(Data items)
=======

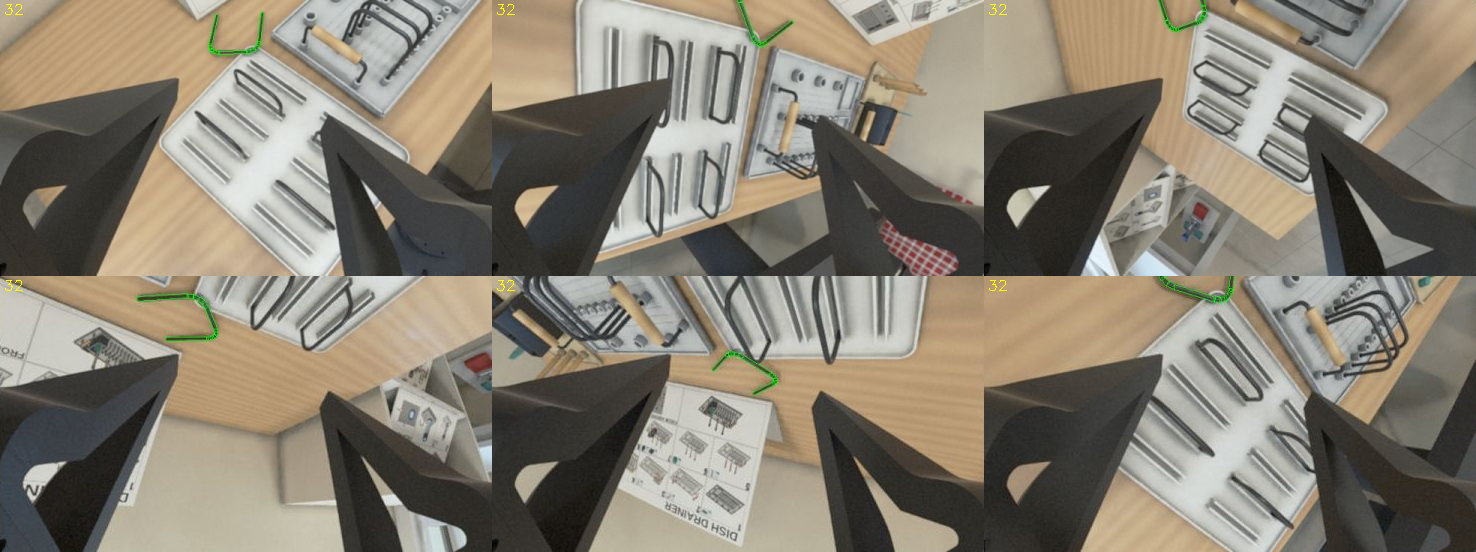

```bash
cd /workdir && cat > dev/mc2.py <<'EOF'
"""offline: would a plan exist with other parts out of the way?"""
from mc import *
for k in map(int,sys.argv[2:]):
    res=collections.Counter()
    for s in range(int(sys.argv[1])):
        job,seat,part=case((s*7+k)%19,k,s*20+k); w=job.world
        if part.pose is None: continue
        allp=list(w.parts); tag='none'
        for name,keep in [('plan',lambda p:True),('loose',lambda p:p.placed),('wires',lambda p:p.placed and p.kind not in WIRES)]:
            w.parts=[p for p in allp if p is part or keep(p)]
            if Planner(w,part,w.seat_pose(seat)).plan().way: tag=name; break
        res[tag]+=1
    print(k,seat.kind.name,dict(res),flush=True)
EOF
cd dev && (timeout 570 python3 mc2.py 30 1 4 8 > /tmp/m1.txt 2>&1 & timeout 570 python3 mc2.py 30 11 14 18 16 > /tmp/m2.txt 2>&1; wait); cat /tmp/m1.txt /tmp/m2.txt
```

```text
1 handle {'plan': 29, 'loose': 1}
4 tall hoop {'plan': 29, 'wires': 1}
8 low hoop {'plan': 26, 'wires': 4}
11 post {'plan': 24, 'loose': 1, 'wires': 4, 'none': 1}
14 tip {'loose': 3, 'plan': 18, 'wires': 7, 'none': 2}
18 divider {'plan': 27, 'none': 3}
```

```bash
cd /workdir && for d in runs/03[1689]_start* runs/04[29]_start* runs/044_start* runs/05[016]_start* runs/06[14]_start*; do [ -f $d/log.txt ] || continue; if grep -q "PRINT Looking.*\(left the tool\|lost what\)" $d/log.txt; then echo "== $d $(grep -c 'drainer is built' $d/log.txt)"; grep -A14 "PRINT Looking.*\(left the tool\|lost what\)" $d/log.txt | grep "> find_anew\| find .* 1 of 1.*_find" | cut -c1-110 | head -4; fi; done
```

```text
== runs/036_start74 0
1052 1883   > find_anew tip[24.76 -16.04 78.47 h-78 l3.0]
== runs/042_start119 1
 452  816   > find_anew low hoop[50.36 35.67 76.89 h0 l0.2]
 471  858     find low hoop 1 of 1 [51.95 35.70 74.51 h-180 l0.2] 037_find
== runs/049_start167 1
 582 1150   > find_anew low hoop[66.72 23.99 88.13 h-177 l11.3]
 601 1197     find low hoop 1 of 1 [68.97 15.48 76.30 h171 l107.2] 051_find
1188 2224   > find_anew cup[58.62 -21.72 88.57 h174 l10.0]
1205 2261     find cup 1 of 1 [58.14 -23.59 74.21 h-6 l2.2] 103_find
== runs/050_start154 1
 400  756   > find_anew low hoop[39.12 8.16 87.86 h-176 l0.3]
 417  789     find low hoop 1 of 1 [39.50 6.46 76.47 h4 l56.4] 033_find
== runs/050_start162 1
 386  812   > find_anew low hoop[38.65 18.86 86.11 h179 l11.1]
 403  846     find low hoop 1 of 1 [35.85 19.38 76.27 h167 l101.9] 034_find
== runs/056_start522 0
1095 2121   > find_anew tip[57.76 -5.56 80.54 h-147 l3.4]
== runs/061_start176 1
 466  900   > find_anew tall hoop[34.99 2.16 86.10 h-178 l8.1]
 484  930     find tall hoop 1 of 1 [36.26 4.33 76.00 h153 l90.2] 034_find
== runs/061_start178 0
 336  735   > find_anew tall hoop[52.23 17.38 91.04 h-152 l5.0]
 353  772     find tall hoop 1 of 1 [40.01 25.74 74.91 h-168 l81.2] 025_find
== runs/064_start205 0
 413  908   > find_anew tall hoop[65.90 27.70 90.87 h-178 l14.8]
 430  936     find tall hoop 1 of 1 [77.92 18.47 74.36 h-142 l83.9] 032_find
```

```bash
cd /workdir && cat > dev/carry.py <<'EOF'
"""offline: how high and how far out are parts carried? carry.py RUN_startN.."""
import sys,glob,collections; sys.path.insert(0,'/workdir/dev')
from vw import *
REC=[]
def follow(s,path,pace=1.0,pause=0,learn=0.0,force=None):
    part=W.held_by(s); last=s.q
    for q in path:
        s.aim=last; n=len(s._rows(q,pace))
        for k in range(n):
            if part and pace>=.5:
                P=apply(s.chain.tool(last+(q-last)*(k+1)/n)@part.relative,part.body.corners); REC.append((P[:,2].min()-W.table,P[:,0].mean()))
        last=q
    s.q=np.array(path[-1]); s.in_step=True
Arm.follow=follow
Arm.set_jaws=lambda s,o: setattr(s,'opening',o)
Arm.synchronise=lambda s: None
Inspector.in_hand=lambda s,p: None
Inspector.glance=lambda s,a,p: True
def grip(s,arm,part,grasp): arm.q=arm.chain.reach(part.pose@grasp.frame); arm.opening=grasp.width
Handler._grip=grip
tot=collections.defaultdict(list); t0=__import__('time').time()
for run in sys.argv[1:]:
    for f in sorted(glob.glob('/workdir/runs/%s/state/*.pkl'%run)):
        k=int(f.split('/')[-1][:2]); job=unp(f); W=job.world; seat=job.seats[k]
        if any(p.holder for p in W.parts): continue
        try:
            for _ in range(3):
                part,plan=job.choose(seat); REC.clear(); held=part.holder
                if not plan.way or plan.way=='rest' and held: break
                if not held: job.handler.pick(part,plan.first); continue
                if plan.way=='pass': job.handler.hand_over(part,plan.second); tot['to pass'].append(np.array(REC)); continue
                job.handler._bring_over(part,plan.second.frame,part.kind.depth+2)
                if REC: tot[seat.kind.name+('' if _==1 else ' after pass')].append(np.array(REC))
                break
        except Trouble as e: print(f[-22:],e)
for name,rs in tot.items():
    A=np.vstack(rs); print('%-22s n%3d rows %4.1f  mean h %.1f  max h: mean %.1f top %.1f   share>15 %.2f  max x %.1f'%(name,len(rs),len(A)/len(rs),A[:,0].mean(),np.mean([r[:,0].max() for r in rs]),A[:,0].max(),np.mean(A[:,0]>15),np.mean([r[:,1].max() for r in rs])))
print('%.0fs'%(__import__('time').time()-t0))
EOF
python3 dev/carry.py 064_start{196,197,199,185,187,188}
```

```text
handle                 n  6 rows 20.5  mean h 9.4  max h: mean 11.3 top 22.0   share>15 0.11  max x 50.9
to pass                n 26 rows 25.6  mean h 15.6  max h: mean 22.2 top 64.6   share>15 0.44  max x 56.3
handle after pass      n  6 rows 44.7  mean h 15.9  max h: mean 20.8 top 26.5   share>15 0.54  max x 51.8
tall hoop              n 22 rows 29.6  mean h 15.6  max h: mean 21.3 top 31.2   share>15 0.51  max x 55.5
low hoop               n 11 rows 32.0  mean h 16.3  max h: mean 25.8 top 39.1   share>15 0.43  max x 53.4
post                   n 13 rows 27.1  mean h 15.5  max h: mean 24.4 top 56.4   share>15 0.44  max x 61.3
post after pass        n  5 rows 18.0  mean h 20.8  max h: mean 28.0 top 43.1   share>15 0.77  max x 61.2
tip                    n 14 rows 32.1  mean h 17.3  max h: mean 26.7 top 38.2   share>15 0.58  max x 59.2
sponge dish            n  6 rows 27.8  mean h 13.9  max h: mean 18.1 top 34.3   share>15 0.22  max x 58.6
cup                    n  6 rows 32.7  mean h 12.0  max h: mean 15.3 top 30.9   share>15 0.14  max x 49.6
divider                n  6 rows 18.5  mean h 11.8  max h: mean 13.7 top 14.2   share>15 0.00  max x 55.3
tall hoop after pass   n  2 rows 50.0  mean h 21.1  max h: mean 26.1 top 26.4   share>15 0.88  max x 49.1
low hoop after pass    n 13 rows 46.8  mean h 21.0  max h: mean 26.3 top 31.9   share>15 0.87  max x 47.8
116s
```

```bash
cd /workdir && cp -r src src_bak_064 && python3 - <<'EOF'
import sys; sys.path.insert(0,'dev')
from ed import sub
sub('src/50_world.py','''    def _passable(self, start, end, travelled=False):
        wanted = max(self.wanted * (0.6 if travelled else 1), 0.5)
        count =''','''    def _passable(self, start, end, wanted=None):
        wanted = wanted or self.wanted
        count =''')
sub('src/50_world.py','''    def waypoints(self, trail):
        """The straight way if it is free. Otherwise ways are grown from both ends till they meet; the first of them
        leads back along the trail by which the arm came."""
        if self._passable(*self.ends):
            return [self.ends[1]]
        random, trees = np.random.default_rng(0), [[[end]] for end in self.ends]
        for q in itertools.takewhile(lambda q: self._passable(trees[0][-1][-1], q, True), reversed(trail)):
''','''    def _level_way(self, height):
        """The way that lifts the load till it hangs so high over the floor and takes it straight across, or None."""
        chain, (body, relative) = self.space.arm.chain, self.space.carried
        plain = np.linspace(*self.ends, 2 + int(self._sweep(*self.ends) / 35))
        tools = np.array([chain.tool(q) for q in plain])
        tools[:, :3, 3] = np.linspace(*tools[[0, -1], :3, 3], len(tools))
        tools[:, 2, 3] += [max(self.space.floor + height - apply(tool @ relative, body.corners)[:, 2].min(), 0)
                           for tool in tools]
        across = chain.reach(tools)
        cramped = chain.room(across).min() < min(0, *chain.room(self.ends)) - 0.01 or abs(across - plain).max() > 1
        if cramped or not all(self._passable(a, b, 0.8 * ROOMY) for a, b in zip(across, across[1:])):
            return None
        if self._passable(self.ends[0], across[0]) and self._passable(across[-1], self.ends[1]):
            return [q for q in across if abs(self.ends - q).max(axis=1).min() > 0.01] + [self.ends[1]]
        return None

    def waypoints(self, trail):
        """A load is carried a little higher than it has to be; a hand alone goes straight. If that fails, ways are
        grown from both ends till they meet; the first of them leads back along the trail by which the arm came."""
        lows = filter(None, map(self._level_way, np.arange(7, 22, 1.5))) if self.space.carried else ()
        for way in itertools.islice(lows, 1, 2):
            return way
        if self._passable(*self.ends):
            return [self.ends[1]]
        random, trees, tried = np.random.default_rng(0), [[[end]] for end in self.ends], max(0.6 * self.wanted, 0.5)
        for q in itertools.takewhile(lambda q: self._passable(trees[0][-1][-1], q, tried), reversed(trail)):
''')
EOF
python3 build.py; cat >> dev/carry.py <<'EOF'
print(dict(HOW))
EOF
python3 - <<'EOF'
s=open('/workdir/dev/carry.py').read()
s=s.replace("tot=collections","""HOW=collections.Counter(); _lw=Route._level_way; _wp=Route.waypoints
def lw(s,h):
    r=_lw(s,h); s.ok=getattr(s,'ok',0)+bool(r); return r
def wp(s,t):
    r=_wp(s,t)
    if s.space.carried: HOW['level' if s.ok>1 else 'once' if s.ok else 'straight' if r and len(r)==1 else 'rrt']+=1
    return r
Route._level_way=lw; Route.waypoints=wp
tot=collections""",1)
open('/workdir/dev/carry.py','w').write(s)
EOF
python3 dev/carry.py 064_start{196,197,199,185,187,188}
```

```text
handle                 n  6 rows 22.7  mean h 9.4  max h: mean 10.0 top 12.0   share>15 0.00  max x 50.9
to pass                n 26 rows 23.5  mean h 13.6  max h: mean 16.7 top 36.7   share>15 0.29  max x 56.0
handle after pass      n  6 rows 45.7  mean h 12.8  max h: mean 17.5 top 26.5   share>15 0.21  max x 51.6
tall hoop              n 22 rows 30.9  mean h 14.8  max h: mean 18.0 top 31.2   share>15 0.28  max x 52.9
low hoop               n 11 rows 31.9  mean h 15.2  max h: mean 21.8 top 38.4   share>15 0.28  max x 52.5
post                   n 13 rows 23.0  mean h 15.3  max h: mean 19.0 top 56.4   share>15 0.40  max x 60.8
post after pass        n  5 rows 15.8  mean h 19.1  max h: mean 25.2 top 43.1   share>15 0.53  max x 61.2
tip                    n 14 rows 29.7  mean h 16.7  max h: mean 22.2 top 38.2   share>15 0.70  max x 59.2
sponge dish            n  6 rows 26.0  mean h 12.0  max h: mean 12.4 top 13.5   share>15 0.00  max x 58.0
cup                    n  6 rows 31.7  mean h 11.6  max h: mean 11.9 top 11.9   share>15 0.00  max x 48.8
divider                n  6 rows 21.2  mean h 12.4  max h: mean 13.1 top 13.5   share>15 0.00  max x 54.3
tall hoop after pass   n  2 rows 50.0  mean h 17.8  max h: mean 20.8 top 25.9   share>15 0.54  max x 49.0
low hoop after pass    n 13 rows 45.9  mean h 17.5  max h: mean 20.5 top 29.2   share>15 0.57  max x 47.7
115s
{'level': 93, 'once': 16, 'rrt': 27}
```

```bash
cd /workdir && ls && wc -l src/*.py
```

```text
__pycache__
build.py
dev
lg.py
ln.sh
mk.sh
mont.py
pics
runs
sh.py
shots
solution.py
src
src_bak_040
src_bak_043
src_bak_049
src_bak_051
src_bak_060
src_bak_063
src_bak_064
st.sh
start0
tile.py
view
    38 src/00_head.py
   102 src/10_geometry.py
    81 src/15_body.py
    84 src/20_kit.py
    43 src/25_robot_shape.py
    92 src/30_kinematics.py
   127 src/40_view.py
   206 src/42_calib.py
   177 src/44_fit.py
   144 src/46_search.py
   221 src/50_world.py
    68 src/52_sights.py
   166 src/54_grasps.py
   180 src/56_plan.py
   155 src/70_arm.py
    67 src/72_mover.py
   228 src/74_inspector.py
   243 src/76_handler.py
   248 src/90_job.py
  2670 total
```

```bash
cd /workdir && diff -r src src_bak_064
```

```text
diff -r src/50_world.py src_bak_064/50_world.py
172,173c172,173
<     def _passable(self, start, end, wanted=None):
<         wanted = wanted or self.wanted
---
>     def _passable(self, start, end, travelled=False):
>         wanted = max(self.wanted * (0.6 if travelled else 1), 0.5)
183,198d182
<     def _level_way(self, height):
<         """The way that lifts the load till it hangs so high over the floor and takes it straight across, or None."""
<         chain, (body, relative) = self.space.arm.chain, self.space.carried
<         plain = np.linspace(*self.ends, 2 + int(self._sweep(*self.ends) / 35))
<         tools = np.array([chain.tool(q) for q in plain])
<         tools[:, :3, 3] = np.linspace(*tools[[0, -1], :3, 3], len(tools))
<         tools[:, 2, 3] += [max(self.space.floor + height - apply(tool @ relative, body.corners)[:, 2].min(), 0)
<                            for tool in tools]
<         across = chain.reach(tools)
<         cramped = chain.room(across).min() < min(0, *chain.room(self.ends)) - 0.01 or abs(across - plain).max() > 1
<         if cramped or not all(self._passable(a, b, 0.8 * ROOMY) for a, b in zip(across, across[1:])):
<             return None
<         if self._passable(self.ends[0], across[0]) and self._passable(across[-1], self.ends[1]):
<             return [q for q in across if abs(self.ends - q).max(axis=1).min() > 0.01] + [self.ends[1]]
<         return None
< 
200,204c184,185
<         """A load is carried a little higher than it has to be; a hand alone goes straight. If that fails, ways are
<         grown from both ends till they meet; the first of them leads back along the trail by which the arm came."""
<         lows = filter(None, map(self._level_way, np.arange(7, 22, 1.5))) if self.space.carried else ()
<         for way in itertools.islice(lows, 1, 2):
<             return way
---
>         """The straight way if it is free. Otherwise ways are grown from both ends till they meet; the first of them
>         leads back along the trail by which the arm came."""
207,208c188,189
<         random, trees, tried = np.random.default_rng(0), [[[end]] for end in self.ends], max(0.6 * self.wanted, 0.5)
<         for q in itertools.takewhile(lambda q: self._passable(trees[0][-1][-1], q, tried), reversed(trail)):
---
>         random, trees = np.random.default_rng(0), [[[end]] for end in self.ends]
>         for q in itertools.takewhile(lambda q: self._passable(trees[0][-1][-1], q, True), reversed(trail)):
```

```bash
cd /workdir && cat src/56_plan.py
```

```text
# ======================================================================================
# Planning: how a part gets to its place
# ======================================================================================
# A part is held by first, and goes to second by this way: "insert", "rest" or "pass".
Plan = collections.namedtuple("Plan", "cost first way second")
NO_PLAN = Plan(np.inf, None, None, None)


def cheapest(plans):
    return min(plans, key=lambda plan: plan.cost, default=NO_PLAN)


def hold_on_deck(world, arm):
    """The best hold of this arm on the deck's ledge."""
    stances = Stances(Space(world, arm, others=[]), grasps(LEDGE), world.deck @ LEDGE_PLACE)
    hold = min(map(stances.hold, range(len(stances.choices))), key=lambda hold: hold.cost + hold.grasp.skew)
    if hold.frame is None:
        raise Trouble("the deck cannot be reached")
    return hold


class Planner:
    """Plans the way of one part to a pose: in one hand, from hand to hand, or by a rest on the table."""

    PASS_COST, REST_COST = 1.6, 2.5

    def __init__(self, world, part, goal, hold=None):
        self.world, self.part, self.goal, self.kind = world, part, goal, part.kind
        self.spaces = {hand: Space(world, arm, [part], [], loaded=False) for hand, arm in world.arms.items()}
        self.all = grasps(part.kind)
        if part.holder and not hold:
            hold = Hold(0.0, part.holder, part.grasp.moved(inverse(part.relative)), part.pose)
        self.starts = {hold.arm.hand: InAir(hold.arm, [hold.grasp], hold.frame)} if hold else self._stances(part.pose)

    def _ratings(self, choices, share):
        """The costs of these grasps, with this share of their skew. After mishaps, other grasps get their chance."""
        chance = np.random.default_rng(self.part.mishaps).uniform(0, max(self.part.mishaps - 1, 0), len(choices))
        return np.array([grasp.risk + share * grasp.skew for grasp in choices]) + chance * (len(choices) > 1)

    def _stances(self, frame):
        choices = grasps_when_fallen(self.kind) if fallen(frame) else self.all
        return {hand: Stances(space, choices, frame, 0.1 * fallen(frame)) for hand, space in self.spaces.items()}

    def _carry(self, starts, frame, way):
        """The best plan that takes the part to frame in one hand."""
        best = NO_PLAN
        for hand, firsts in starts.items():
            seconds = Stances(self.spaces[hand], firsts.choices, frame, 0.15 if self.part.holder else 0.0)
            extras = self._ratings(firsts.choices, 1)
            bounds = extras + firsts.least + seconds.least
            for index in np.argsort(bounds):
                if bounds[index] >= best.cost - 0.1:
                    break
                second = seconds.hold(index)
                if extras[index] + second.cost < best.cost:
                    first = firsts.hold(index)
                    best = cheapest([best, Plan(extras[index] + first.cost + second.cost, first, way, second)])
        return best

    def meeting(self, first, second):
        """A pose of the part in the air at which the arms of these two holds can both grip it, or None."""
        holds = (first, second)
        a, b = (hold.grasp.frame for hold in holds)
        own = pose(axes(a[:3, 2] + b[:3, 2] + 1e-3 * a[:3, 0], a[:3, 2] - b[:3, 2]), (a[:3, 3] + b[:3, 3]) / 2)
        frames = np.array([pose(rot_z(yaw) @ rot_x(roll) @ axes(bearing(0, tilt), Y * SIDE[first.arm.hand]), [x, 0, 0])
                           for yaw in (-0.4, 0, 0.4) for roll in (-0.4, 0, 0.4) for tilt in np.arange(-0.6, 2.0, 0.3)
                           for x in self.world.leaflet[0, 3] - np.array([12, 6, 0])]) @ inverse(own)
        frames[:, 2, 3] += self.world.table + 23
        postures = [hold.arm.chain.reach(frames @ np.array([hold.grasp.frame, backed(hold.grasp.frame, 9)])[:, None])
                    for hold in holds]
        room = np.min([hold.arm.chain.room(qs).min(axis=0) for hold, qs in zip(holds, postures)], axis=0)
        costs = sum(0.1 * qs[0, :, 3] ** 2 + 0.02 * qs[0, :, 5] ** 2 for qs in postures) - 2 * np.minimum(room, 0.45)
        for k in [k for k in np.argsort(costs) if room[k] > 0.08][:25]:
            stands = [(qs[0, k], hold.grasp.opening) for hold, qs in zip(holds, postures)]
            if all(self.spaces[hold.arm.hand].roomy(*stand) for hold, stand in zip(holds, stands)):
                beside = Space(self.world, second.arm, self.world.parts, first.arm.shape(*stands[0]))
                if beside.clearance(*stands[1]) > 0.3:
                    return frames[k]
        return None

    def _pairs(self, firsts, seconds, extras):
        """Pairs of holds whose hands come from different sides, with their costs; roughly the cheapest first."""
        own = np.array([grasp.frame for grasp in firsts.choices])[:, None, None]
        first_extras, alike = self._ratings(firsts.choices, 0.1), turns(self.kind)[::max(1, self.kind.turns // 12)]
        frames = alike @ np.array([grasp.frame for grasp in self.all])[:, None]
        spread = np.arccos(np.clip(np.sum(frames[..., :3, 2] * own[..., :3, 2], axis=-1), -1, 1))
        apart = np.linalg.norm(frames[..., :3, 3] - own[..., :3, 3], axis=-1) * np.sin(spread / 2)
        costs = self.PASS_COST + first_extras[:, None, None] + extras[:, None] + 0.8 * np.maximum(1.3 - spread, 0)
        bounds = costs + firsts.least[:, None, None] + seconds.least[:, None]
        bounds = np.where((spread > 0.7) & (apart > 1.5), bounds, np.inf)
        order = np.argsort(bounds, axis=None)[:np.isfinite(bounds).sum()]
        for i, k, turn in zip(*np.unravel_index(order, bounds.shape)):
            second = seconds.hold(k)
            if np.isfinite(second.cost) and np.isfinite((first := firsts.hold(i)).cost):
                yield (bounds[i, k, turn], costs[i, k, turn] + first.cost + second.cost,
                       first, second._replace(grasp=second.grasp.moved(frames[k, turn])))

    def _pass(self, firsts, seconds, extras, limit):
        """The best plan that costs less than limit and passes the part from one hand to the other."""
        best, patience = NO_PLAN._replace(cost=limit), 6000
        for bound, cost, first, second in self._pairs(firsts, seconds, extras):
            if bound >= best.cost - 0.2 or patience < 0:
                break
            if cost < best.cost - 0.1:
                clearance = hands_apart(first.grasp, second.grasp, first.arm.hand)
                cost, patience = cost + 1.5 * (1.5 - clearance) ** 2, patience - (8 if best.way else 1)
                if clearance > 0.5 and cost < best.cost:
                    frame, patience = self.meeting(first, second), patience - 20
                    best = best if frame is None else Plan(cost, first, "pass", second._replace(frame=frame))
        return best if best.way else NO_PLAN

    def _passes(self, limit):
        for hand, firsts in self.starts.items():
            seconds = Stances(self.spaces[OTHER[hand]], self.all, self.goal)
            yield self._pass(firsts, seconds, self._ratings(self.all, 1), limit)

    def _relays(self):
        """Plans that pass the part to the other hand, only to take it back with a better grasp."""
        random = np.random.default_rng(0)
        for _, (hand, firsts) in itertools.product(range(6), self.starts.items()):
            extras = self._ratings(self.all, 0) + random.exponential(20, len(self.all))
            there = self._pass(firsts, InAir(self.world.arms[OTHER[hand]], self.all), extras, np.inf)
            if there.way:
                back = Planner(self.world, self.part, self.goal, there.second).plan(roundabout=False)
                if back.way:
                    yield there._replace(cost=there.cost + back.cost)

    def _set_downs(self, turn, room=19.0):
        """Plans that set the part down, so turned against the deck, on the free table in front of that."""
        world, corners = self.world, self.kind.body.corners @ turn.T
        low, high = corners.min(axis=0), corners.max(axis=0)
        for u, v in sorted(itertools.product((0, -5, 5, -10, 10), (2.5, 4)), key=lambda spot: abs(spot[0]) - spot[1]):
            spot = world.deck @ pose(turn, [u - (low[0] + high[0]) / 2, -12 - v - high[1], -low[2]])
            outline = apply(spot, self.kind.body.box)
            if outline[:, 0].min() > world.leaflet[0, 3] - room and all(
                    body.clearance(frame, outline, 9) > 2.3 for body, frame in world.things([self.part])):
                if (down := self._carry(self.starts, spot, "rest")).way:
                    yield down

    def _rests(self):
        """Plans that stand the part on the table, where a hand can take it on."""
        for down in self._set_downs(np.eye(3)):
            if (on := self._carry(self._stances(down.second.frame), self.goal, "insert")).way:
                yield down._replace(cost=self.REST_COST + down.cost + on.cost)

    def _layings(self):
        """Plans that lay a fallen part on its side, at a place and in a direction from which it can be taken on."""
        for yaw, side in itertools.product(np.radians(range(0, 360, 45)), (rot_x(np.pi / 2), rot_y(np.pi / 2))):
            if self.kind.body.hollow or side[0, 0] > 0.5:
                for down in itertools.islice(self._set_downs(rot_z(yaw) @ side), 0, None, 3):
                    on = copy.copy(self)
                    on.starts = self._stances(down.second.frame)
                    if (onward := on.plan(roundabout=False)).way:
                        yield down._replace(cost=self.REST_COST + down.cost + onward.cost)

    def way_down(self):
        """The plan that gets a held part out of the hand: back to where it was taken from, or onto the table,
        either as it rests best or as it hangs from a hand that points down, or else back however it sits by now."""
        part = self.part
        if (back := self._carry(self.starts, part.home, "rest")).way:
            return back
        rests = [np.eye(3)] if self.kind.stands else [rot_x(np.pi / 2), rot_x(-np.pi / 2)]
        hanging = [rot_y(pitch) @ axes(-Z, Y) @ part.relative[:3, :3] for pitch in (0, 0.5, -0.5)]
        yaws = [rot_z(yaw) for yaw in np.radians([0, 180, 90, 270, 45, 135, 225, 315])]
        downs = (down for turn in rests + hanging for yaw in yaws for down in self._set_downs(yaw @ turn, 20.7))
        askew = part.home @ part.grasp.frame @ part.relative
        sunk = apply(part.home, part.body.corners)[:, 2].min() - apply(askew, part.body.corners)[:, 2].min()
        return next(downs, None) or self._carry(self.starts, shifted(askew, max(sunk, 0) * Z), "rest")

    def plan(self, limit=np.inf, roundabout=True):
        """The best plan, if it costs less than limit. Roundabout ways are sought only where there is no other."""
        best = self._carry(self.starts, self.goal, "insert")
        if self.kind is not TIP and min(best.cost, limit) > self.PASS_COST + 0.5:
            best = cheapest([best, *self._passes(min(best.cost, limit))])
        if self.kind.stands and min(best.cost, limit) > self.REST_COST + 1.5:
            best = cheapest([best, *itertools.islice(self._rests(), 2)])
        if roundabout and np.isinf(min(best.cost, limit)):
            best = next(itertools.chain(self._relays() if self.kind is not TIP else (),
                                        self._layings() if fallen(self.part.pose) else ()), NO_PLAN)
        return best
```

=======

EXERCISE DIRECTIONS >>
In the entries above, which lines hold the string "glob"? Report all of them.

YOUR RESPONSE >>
import sys,glob,collections; sys.path.insert(0,'/workdir/dev')
    for f in sorted(glob.glob('/workdir/runs/%s/state/*.pkl'%run)):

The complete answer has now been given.